[Python-Dev] Python-3.0, unicode, and os.environ

Steven D'Aprano steve at pearwood.info
Sat Dec 6 03:06:40 CET 2008


On Sat, 6 Dec 2008 11:48:27 am Nick Coghlan wrote:
> Toshio Kuratomi wrote:
> > Nick Coghlan wrote:
...
> >> Why? Most programs won't be able to do anything with it. And if
> >> the program *can* do something with it... that's what the bytes
> >> version of the APIs are for.
> >
> > Nonsense.  A program can do tons of things with a non-decodable
> > filename.  Where it's limited is non-decodable filedata.
>
> You can't display a non-decodable filename to the user, hence the
> user will have no idea what they're working on. Non-filesystem
> related apps have no business trying to deal with insane filenames.
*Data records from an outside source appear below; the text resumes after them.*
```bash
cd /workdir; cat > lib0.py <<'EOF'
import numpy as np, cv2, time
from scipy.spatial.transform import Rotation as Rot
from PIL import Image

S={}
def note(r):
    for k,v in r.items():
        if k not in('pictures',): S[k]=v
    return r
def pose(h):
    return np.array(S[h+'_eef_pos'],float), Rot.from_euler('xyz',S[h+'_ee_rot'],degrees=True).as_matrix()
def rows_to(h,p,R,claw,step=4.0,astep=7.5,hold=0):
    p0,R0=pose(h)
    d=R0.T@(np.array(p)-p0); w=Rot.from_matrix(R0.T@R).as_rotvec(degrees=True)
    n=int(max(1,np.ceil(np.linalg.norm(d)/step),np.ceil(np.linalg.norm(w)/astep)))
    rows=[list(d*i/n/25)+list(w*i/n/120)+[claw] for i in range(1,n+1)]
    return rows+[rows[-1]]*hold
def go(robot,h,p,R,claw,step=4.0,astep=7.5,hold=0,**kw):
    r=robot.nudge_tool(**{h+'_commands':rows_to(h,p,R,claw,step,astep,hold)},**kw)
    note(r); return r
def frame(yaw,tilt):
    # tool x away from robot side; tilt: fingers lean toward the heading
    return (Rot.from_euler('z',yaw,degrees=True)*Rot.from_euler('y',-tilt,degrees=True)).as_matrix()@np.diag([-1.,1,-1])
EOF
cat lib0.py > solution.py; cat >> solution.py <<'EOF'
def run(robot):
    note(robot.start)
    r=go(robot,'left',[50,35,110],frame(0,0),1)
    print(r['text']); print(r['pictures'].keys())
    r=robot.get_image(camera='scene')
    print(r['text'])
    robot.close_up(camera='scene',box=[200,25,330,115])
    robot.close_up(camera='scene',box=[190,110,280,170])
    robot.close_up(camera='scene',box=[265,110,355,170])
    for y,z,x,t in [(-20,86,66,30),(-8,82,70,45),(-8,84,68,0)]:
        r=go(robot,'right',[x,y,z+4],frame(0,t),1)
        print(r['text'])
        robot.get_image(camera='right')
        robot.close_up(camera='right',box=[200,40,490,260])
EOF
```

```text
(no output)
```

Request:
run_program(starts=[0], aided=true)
I don't agree. Putting my user's hat on, I know what I would expect: the 
app should display *some* name, it doesn't matter exactly what, so long 
as:

* it's as close as possible to the "real" name; 

* it is unique in that directory (doesn't shadow another file); and

* it's enough to identify the file so I can read/save/delete/rename the 
file.

I think there are analogous situations: long-time Windows users will be 
used to seeing files listed as "longfilename.txt" in some applications 
and "longfi~1.txt" in another. Under POSIX, file names can contain 
unprintable ctrl characters, and the shell will print them at least 
three ways, depending on context. E.g. for a file containing a 
formfeed, I get one of ? \f or ^L in bash.

Applications can deal with such weird file names. KDE's file manager 
(konqueror) and file selection dialog both show the character as a 
small square, presumably the font's missing character glyph, and KDE 
apps can open and save the file. Still speaking as a user, I think it 
is quite reasonable to expect applications to deal with undisplayable 
filenames: displaying the name and opening the file are orthogonal 
concepts, although I accept that command-line interfaces will have 
difficulty with file names that can't be typed by the user!

I appreciate that broken unicode is more difficult to deal with than 
unprintable control characters, but the basic principle is the same.